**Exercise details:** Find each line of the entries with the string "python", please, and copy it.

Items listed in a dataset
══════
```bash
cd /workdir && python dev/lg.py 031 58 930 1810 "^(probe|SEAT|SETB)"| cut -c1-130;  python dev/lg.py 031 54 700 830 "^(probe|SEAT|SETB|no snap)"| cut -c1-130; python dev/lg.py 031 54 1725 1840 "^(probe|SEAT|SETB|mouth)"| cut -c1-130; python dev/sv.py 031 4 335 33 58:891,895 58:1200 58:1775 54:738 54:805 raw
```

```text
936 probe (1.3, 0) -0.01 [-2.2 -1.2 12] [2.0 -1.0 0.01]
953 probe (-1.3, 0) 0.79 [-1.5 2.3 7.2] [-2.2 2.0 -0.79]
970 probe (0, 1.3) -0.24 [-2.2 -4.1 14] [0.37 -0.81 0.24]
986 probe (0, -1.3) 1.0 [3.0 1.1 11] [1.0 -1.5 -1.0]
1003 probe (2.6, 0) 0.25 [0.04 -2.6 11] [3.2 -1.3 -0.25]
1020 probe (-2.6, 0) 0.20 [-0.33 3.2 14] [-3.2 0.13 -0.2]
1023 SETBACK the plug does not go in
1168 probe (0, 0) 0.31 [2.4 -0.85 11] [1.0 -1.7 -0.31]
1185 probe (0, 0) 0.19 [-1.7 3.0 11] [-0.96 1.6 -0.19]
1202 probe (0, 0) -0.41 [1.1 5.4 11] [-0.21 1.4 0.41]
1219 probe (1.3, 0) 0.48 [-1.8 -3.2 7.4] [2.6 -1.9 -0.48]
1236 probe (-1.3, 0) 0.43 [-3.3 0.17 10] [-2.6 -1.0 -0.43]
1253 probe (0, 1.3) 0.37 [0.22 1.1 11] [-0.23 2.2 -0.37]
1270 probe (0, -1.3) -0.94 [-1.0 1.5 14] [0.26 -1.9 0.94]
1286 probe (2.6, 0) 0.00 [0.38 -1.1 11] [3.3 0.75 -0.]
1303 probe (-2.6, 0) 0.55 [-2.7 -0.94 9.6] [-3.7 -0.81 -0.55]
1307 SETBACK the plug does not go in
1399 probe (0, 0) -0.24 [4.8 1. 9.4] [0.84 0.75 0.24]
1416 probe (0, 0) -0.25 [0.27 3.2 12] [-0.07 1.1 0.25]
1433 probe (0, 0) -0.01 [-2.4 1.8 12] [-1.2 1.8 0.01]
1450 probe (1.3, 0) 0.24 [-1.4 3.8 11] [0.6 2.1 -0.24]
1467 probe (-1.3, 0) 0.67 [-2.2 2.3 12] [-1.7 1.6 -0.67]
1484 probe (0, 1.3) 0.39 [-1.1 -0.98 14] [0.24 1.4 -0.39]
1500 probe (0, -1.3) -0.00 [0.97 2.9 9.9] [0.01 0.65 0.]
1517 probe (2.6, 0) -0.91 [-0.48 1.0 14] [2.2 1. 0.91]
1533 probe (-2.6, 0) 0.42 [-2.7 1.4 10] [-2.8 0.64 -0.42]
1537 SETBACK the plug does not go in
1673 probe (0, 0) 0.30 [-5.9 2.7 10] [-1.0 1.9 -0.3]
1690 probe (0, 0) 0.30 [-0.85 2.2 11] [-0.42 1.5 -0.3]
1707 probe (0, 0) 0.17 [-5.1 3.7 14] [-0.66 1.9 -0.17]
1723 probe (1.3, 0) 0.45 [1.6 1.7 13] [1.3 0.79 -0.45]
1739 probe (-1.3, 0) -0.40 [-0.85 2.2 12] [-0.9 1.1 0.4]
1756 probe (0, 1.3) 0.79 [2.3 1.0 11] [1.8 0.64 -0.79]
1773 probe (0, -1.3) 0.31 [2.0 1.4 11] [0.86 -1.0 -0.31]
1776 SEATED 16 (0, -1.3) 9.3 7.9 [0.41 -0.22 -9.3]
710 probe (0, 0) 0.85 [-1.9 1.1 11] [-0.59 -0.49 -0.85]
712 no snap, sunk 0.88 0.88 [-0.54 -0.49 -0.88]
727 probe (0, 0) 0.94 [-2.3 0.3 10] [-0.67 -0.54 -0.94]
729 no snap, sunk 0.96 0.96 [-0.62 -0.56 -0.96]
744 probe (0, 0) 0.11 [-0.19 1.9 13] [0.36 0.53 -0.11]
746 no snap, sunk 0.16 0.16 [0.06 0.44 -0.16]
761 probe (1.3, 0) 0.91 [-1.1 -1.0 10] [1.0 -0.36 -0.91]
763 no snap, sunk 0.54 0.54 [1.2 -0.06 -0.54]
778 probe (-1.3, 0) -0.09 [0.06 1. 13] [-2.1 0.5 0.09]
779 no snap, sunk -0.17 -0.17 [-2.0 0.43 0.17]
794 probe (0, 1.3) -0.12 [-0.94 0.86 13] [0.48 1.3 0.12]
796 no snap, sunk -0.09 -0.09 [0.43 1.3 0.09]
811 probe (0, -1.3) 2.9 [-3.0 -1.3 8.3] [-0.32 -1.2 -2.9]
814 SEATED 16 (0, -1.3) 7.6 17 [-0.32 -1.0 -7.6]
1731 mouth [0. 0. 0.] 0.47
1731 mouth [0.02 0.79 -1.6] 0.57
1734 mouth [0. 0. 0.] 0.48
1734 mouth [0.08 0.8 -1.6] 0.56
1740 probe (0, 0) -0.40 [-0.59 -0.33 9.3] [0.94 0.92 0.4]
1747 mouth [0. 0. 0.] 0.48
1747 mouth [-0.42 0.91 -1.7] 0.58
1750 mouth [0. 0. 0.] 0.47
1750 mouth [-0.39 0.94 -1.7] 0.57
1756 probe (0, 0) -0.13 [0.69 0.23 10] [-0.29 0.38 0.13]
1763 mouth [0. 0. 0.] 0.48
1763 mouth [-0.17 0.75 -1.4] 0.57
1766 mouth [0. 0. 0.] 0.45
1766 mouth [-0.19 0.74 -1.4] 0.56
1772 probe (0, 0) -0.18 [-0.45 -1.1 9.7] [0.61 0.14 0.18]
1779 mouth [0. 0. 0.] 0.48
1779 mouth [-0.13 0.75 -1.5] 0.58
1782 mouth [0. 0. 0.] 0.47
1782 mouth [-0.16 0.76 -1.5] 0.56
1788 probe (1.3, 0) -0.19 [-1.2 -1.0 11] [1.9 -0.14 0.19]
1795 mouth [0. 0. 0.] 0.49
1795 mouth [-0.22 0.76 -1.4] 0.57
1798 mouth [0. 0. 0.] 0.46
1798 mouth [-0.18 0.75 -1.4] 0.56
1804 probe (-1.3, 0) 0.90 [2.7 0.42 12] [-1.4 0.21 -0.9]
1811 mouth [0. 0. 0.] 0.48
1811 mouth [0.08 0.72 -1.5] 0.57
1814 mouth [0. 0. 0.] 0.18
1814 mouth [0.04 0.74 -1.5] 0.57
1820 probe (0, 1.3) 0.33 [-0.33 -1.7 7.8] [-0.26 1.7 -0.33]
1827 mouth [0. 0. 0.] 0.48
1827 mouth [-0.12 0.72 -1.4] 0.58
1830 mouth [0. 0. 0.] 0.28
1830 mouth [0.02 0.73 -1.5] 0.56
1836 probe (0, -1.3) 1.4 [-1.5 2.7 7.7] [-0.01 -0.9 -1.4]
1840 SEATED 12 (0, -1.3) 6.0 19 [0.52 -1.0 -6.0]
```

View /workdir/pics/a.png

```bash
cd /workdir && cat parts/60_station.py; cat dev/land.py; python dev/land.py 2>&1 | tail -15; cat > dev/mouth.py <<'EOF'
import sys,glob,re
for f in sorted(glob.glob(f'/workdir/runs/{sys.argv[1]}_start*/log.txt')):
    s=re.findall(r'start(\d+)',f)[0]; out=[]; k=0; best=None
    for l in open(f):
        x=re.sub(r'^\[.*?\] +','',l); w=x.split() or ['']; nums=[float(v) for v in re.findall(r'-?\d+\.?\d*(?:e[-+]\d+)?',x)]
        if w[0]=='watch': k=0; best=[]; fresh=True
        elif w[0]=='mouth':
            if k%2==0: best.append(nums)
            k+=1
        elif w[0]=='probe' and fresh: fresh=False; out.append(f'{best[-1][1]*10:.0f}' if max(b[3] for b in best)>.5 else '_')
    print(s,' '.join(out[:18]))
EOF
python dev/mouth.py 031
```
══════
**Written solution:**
cd /workdir && python dev/lg.py 031 58 930 1810 "^(probe|SEAT|SETB)"| cut -c1-130;  python dev/lg.py 031 54 700 830 "^(probe|SEAT|SETB|no snap)"| cut -c1-130; python dev/lg.py 031 54 1725 1840 "^(probe|SEAT|SETB|mouth)"| cut -c1-130; python dev/sv.py 031 4 335 33 58:891,895 58:1200 58:1775 54:738 54:805 raw
cd /workdir && cat parts/60_station.py; cat dev/land.py; python dev/land.py 2>&1 | tail -15; cat > dev/mouth.py <<'EOF'
python dev/mouth.py 031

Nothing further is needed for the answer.